Wally Tillman, long time general counsel at the National Rural Electric Cooperative Association, provides some context:

“The commission … could theoretically encourage a transmission owner to install synchrophasors on every transmission line, every transformer or every delivery point on the bulk power system… Of course, that expense would be imprudent. There must be an appropriate balance… Utilities seeking to invest in synchrophasors should be required to demonstrate that they found the right technological balance.”

Ain’t Broke, Don’t Fix

The strongest indictment of the smart-grid initiative and FERC’s proposed policy points comes from Scott Rozzell, executive vice present and general counsel of CenterPoint Energy, headquartered in Houston.

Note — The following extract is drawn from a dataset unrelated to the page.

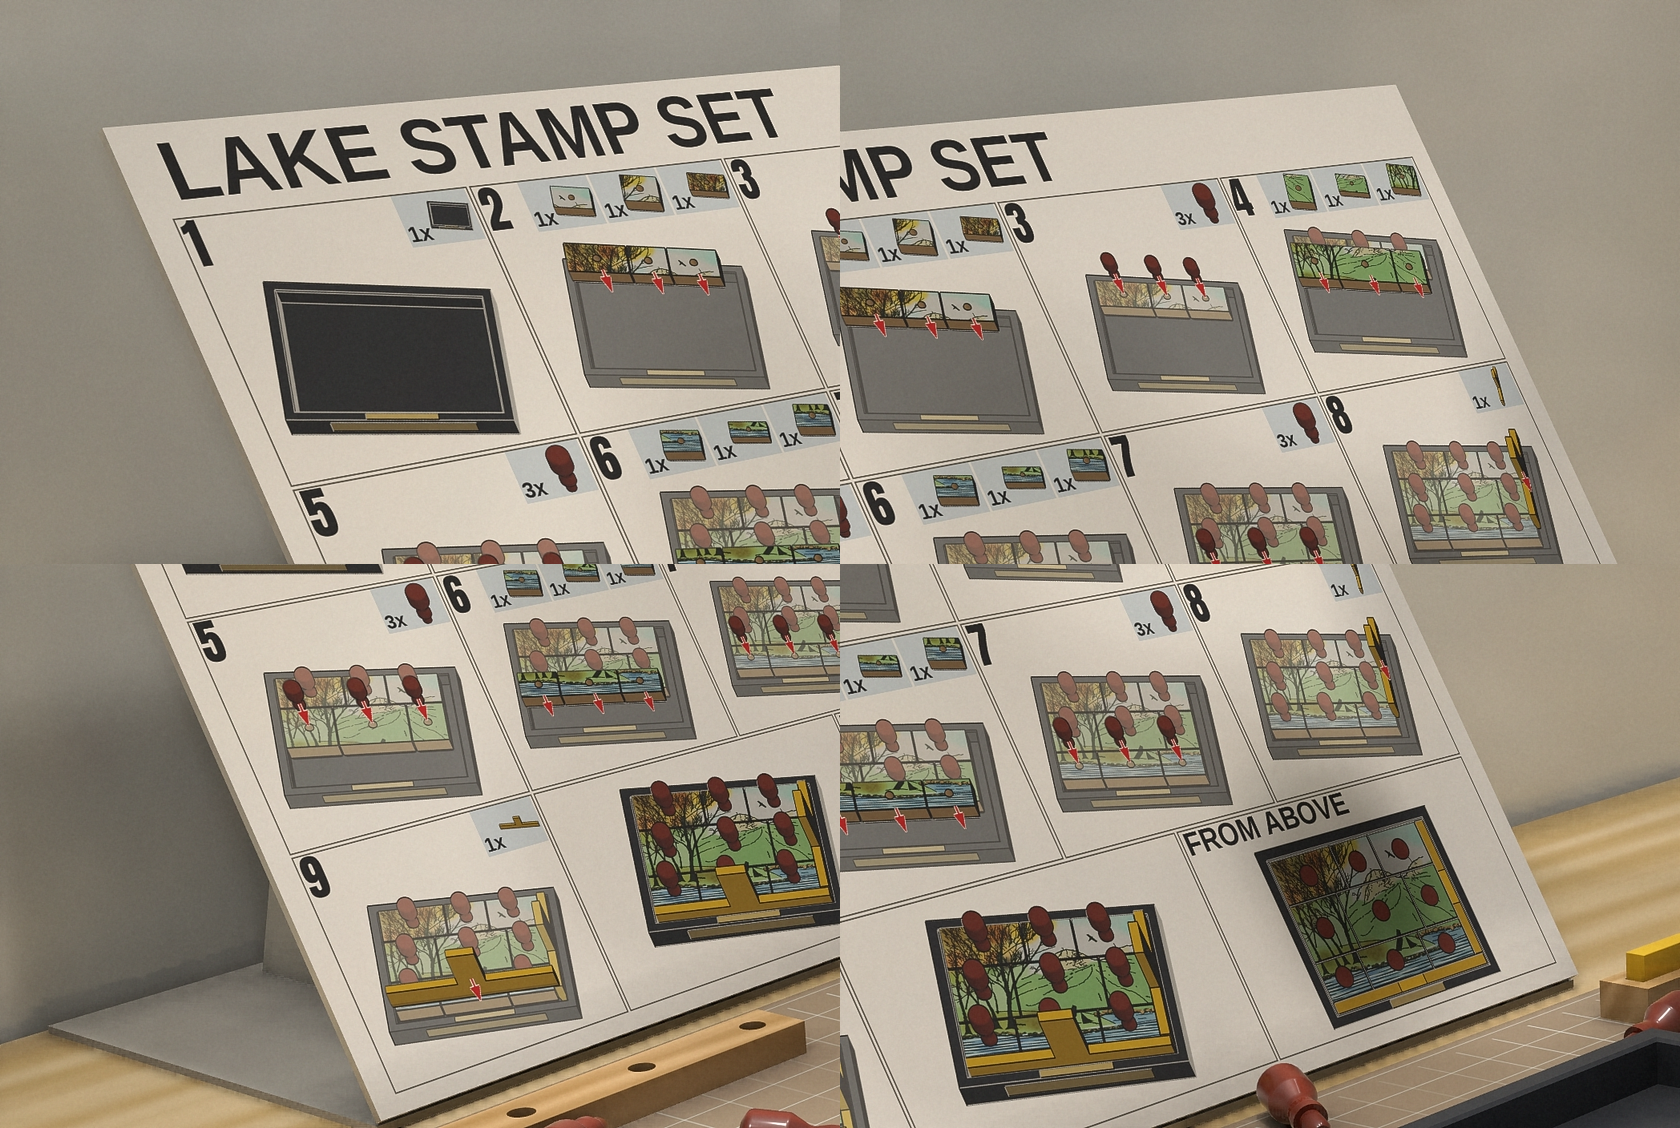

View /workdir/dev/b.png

For CenterPoint, the so-called smart-grid revolution pertains primarily to local distribution networks, rather than the bulk-power transmission system, which, according to Rozzell, “has long operated as a smart grid.”

As Rozell explains, the benefit of smart-grid technology will come from “allowing the distribution utility to identify an outage remotely, to close breakers remotely, and to switch circuits remotely.” Yet at the same time, Rozzel adds, this automation of the distribution system “will not cause the bulk system to be any less automated or any more vulnerable to cyber attacks.”

Importantly, CenterPoint takes issue with FERC’s assumption (which is illustrated in the policy statement by a schematic diagram omitted here) that the fact of Internet connectivity between utility marketing departments and retail consumers, obtained through advanced metering, will put the bulk-power system at risk. Moreover, it argues that FERC’s apparent insistence that NIST must develop standards for all distribution-level smart-grid technologies, on the assumption that they could threaten the cyber security of interstate transmission networks and control centers, will end up delaying more deployments of smart meters and automated metering systems (AMS) by retail utilities.

Such delay is particularly destructive, CenterPoint suggests, because the billions of dollars in DOE funding, made available under the American Recovery and Reinvestment Act (ARRA), could be put at risk. In fact, DOE

has indicated in its FOAs (Funding Opportunity Announcements) that it might withhold funding if the applicant cannot show compliance with interoperability standards.

Here is Rozzel’s argument:

“The CenterPoint System does not look like the hypothetical system shown on Appendix A in the Draft Policy Statement. The CenterPoint Control Center is and will remain isolated from the CenterPoint inter-company system that manages the connections with retail customers through the smart meters. There is no communications link between CenterPoint’s customers and the CenterPoint Control Center or the ERCOT dispatcher…

“CenterPoint has a connection to the Internet through its website … but the various components of the intra-company system are separated by multiple layers of protection… The separate components of the CenterPoint intra-company system are isolated…

“Security begins with selecting a state-of-the-art advance metering system, which for CenterPoint includes the Itron OpenWay system using Itron’s Advanced Security architecture…(see Figure 1, CenterPoint Energy Utility System, p.30).

“A hacker would greatly complicate his task by trying to enter the CenterPoint intra-company system through the meter. He would have to steal the encryption keys, overcome the built-in hardware that cannot be altered, and if someone were able to do all that they would discover that there is a very small amount of capacity (1,900 B00 rate) in the link between the meter and the cell relay link to the CenterPoint data collection system. And all the hacker would have achieved would be to access a limited amount of customer usage data.”

Thus, Rozzell and CenterPoint say “there is no reason” why those utilities that have received state approval should not continue to proceed as quickly as possible with their own smart-grid deployments, even if FERC has not yet set its own policy.

“And no reason,” writes Rozell, “for DOE to delay funding their projects.”